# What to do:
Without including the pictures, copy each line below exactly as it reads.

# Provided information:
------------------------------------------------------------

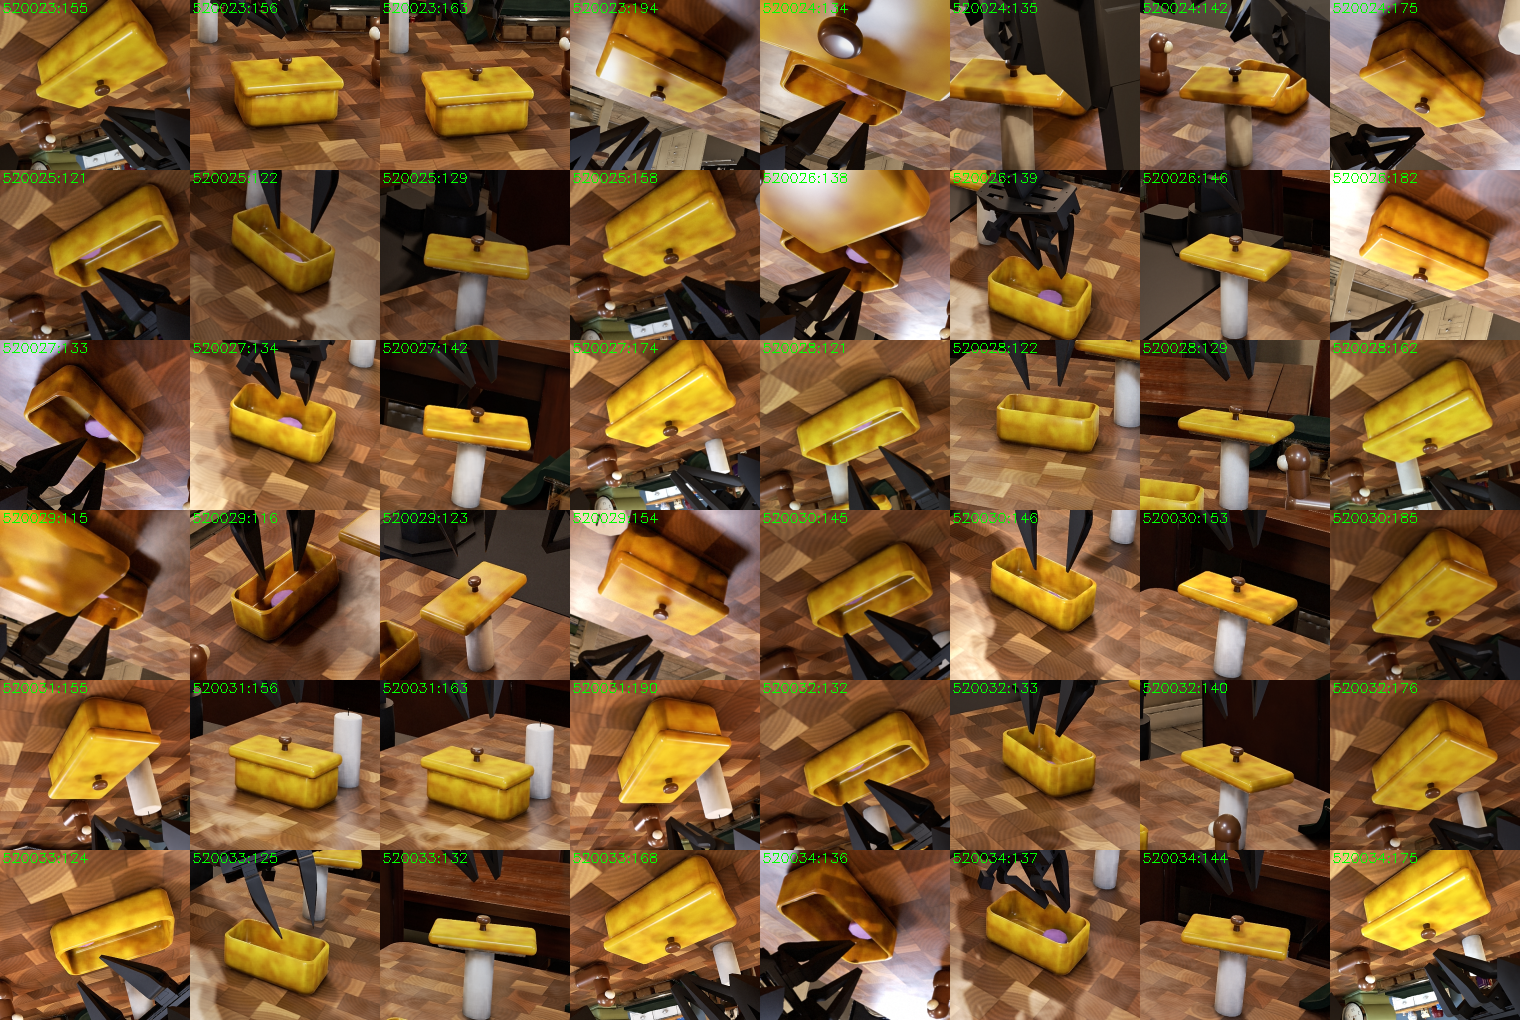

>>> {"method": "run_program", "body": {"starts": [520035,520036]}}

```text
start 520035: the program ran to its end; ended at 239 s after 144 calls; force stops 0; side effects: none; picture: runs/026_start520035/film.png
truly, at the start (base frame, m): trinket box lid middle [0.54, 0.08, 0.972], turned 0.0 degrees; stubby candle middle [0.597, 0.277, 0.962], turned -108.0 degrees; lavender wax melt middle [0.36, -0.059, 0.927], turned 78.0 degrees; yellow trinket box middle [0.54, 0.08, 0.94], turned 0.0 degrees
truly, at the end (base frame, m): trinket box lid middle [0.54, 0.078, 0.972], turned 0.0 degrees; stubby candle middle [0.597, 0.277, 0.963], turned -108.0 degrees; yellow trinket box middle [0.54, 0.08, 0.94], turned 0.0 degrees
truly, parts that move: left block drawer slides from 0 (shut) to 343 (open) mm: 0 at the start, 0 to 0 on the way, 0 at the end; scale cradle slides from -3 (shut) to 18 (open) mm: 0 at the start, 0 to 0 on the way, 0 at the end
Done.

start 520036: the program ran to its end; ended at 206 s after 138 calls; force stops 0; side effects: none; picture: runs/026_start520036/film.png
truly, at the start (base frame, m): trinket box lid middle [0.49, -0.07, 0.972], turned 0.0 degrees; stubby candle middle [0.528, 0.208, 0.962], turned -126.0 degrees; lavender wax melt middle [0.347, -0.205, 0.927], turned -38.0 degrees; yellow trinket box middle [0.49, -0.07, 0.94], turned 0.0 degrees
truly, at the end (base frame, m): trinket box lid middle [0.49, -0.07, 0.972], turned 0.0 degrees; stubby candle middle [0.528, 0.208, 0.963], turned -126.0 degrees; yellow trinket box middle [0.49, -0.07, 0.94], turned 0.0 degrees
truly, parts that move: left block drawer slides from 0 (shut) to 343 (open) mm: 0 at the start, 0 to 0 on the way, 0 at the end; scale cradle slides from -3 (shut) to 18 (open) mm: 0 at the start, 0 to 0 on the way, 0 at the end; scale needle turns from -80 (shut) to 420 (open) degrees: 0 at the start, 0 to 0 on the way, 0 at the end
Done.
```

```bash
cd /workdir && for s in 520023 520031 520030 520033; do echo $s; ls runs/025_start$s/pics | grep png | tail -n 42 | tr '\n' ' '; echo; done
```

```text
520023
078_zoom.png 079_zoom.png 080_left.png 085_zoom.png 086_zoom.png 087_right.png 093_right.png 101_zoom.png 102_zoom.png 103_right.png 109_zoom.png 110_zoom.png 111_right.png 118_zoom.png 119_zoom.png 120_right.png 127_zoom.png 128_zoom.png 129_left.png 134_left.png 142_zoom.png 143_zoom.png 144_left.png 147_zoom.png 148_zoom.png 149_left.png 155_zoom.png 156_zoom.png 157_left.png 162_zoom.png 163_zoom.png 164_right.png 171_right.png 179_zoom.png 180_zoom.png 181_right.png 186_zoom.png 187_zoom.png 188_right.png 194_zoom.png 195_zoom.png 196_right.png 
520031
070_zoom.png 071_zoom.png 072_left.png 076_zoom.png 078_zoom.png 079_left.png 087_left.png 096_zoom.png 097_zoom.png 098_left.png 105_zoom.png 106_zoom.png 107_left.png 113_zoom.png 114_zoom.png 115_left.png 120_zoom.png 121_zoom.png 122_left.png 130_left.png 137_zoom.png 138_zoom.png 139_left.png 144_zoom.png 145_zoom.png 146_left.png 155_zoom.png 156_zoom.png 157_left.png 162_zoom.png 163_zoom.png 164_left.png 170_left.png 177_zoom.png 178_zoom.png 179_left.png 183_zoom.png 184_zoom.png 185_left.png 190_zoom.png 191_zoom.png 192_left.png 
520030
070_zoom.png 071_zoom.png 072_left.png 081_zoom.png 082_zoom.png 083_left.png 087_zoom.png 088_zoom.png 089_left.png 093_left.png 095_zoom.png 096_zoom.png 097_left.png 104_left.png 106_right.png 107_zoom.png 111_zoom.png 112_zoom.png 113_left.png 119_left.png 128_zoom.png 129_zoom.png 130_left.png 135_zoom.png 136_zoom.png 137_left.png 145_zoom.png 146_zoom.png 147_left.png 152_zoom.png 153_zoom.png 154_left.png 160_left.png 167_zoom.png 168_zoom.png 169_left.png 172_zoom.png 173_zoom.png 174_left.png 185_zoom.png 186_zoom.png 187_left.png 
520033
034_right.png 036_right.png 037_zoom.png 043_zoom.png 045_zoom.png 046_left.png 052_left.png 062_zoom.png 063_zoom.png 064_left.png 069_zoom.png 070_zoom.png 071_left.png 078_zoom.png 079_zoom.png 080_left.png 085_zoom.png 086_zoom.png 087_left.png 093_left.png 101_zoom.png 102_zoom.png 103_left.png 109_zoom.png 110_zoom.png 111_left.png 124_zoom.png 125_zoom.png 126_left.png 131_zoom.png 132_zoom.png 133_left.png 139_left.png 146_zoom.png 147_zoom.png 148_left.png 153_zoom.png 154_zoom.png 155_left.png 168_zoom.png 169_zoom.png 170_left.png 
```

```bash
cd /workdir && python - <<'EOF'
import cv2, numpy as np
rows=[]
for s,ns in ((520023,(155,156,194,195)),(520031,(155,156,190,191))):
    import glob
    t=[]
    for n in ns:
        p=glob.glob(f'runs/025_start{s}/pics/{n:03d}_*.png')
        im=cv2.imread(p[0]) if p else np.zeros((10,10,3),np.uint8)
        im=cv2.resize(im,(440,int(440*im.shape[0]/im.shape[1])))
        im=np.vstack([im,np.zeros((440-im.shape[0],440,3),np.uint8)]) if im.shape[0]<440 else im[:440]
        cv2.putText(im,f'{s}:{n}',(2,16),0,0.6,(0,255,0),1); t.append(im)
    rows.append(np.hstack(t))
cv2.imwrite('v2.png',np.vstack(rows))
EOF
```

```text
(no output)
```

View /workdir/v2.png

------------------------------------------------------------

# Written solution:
>>> {"method": "run_program", "body": {"starts": [520035,520036]}}

```text
start 520035: the program ran to its end; ended at 239 s after 144 calls; force stops 0; side effects: none; picture: runs/026_start520035/film.png
truly, at the start (base frame, m): trinket box lid middle [0.54, 0.08, 0.972], turned 0.0 degrees; stubby candle middle [0.597, 0.277, 0.962], turned -108.0 degrees; lavender wax melt middle [0.36, -0.059, 0.927], turned 78.0 degrees; yellow trinket box middle [0.54, 0.08, 0.94], turned 0.0 degrees
truly, at the end (base frame, m): trinket box lid middle [0.54, 0.078, 0.972], turned 0.0 degrees; stubby candle middle [0.597, 0.277, 0.963], turned -108.0 degrees; yellow trinket box middle [0.54, 0.08, 0.94], turned 0.0 degrees
truly, parts that move: left block drawer slides from 0 (shut) to 343 (open) mm: 0 at the start, 0 to 0 on the way, 0 at the end; scale cradle slides from -3 (shut) to 18 (open) mm: 0 at the start, 0 to 0 on the way, 0 at the end
Done.

start 520036: the program ran to its end; ended at 206 s after 138 calls; force stops 0; side effects: none; picture: runs/026_start520036/film.png
truly, at the start (base frame, m): trinket box lid middle [0.49, -0.07, 0.972], turned 0.0 degrees; stubby candle middle [0.528, 0.208, 0.962], turned -126.0 degrees; lavender wax melt middle [0.347, -0.205, 0.927], turned -38.0 degrees; yellow trinket box middle [0.49, -0.07, 0.94], turned 0.0 degrees
truly, at the end (base frame, m): trinket box lid middle [0.49, -0.07, 0.972], turned 0.0 degrees; stubby candle middle [0.528, 0.208, 0.963], turned -126.0 degrees; yellow trinket box middle [0.49, -0.07, 0.94], turned 0.0 degrees
truly, parts that move: left block drawer slides from 0 (shut) to 343 (open) mm: 0 at the start, 0 to 0 on the way, 0 at the end; scale cradle slides from -3 (shut) to 18 (open) mm: 0 at the start, 0 to 0 on the way, 0 at the end; scale needle turns from -80 (shut) to 420 (open) degrees: 0 at the start, 0 to 0 on the way, 0 at the end
Done.
```

```bash
cd /workdir && for s in 520023 520031 520030 520033; do echo $s; ls runs/025_start$s/pics | grep png | tail -n 42 | tr '\n' ' '; echo; done
```

```text
520023
078_zoom.png 079_zoom.png 080_left.png 085_zoom.png 086_zoom.png 087_right.png 093_right.png 101_zoom.png 102_zoom.png 103_right.png 109_zoom.png 110_zoom.png 111_right.png 118_zoom.png 119_zoom.png 120_right.png 127_zoom.png 128_zoom.png 129_left.png 134_left.png 142_zoom.png 143_zoom.png 144_left.png 147_zoom.png 148_zoom.png 149_left.png 155_zoom.png 156_zoom.png 157_left.png 162_zoom.png 163_zoom.png 164_right.png 171_right.png 179_zoom.png 180_zoom.png 181_right.png 186_zoom.png 187_zoom.png 188_right.png 194_zoom.png 195_zoom.png 196_right.png 
520031
070_zoom.png 071_zoom.png 072_left.png 076_zoom.png 078_zoom.png 079_left.png 087_left.png 096_zoom.png 097_zoom.png 098_left.png 105_zoom.png 106_zoom.png 107_left.png 113_zoom.png 114_zoom.png 115_left.png 120_zoom.png 121_zoom.png 122_left.png 130_left.png 137_zoom.png 138_zoom.png 139_left.png 144_zoom.png 145_zoom.png 146_left.png 155_zoom.png 156_zoom.png 157_left.png 162_zoom.png 163_zoom.png 164_left.png 170_left.png 177_zoom.png 178_zoom.png 179_left.png 183_zoom.png 184_zoom.png 185_left.png 190_zoom.png 191_zoom.png 192_left.png 
520030
070_zoom.png 071_zoom.png 072_left.png 081_zoom.png 082_zoom.png 083_left.png 087_zoom.png 088_zoom.png 089_left.png 093_left.png 095_zoom.png 096_zoom.png 097_left.png 104_left.png 106_right.png 107_zoom.png 111_zoom.png 112_zoom.png 113_left.png 119_left.png 128_zoom.png 129_zoom.png 130_left.png 135_zoom.png 136_zoom.png 137_left.png 145_zoom.png 146_zoom.png 147_left.png 152_zoom.png 153_zoom.png 154_left.png 160_left.png 167_zoom.png 168_zoom.png 169_left.png 172_zoom.png 173_zoom.png 174_left.png 185_zoom.png 186_zoom.png 187_left.png 
520033
034_right.png 036_right.png 037_zoom.png 043_zoom.png 045_zoom.png 046_left.png 052_left.png 062_zoom.png 063_zoom.png 064_left.png 069_zoom.png 070_zoom.png 071_left.png 078_zoom.png 079_zoom.png 080_left.png 085_zoom.png 086_zoom.png 087_left.png 093_left.png 101_zoom.png 102_zoom.png 103_left.png 109_zoom.png 110_zoom.png 111_left.png 124_zoom.png 125_zoom.png 126_left.png 131_zoom.png 132_zoom.png 133_left.png 139_left.png 146_zoom.png 147_zoom.png 148_left.png 153_zoom.png 154_zoom.png 155_left.png 168_zoom.png 169_zoom.png 170_left.png 
```

```bash
cd /workdir && python - <<'EOF'
import cv2, numpy as np
rows=[]
for s,ns in ((520023,(155,156,194,195)),(520031,(155,156,190,191))):
    import glob
    t=[]
    for n in ns:
        p=glob.glob(f'runs/025_start{s}/pics/{n:03d}_*.png')
        im=cv2.imread(p[0]) if p else np.zeros((10,10,3),np.uint8)
        im=cv2.resize(im,(440,int(440*im.shape[0]/im.shape[1])))
        im=np.vstack([im,np.zeros((440-im.shape[0],440,3),np.uint8)]) if im.shape[0]<440 else im[:440]
        cv2.putText(im,f'{s}:{n}',(2,16),0,0.6,(0,255,0),1); t.append(im)
    rows.append(np.hstack(t))
cv2.imwrite('v2.png',np.vstack(rows))
EOF
```

```text
(no output)
```

View /workdir/v2.png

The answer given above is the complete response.